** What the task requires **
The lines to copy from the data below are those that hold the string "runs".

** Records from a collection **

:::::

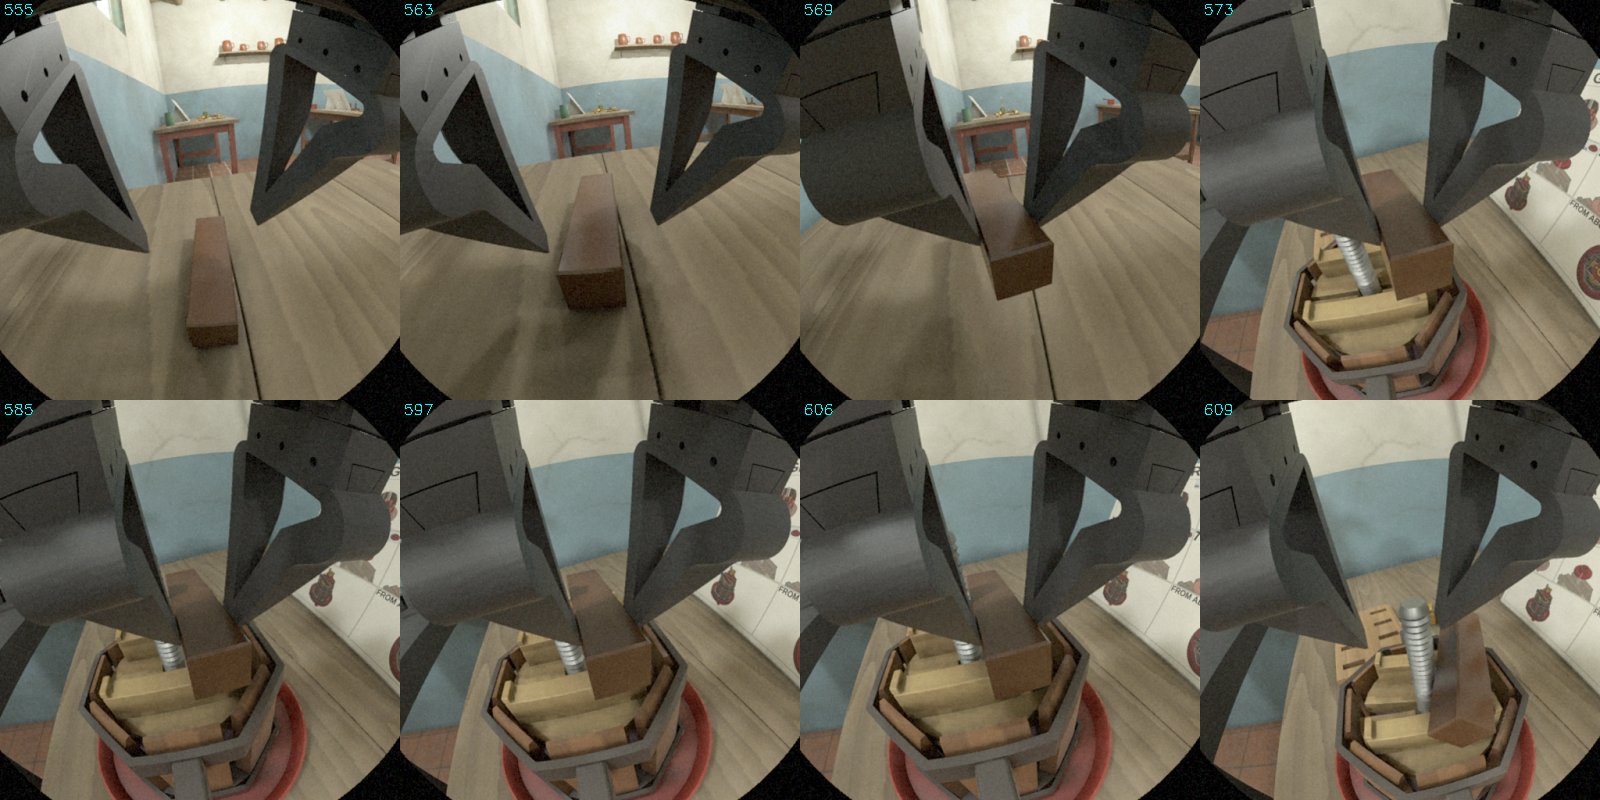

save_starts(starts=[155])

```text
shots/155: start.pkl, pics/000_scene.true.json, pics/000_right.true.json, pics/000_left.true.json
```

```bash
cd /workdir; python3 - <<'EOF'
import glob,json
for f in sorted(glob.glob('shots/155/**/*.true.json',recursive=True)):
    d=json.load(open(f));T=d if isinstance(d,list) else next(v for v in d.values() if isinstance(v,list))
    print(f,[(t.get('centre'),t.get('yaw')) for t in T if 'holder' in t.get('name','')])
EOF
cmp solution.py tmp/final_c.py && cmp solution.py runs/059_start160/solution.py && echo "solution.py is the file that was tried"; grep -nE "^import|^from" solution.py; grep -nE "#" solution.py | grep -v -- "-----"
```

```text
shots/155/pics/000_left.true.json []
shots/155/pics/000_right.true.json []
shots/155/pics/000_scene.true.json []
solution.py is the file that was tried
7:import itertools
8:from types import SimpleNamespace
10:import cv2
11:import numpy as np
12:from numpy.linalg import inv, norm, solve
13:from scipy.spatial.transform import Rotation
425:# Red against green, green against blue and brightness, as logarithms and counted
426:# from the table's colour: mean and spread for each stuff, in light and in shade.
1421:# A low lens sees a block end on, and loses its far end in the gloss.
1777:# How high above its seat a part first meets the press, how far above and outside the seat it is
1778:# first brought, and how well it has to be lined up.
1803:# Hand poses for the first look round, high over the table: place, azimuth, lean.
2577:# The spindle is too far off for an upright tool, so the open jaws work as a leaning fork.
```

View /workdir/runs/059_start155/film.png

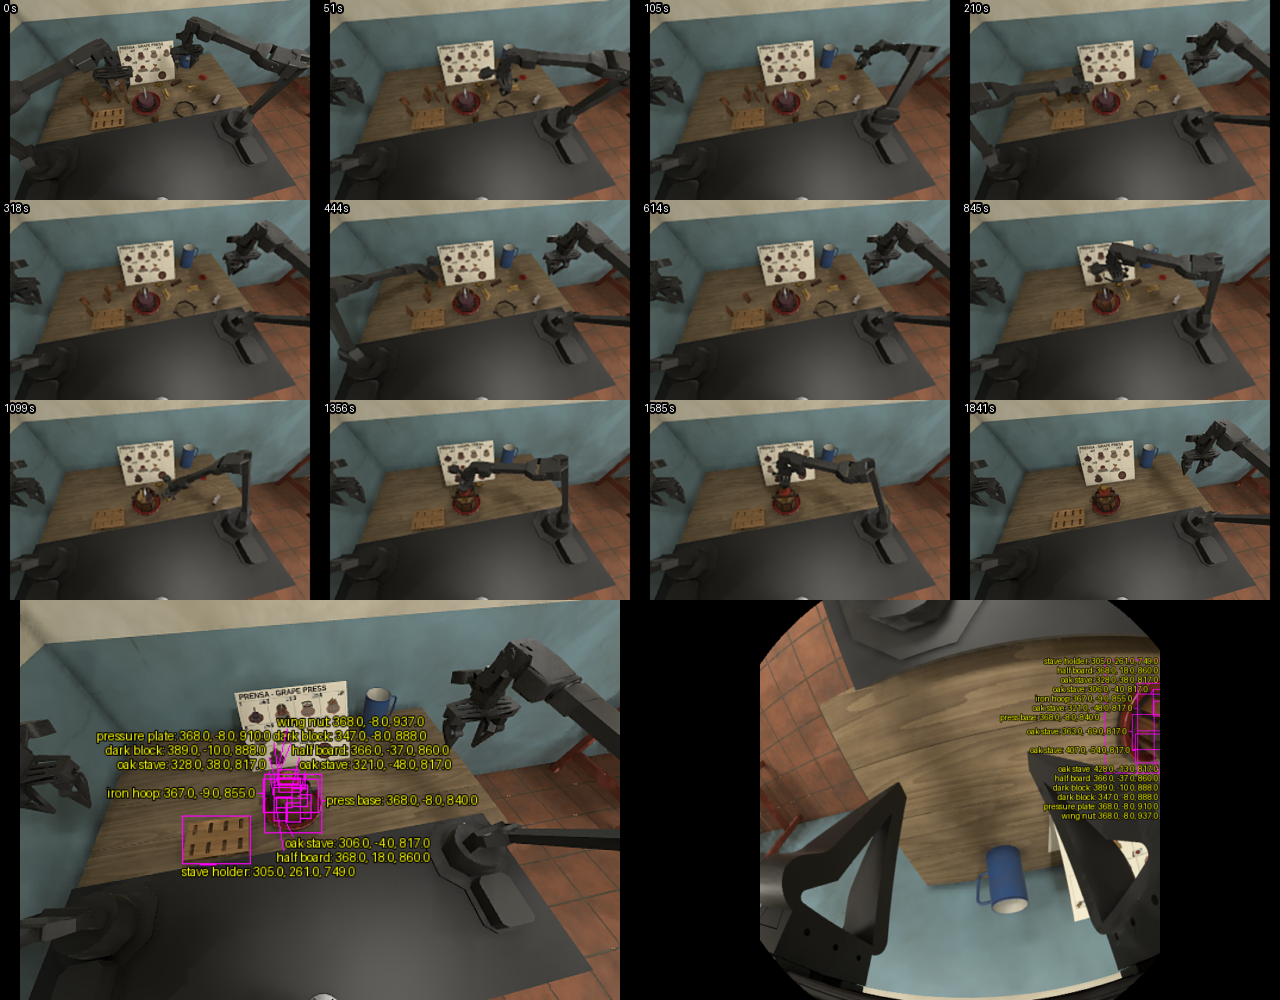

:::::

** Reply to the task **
cmp solution.py tmp/final_c.py && cmp solution.py runs/059_start160/solution.py && echo "solution.py is the file that was tried"; grep -nE "^import|^from" solution.py; grep -nE "#" solution.py | grep -v -- "-----"
View /workdir/runs/059_start155/film.png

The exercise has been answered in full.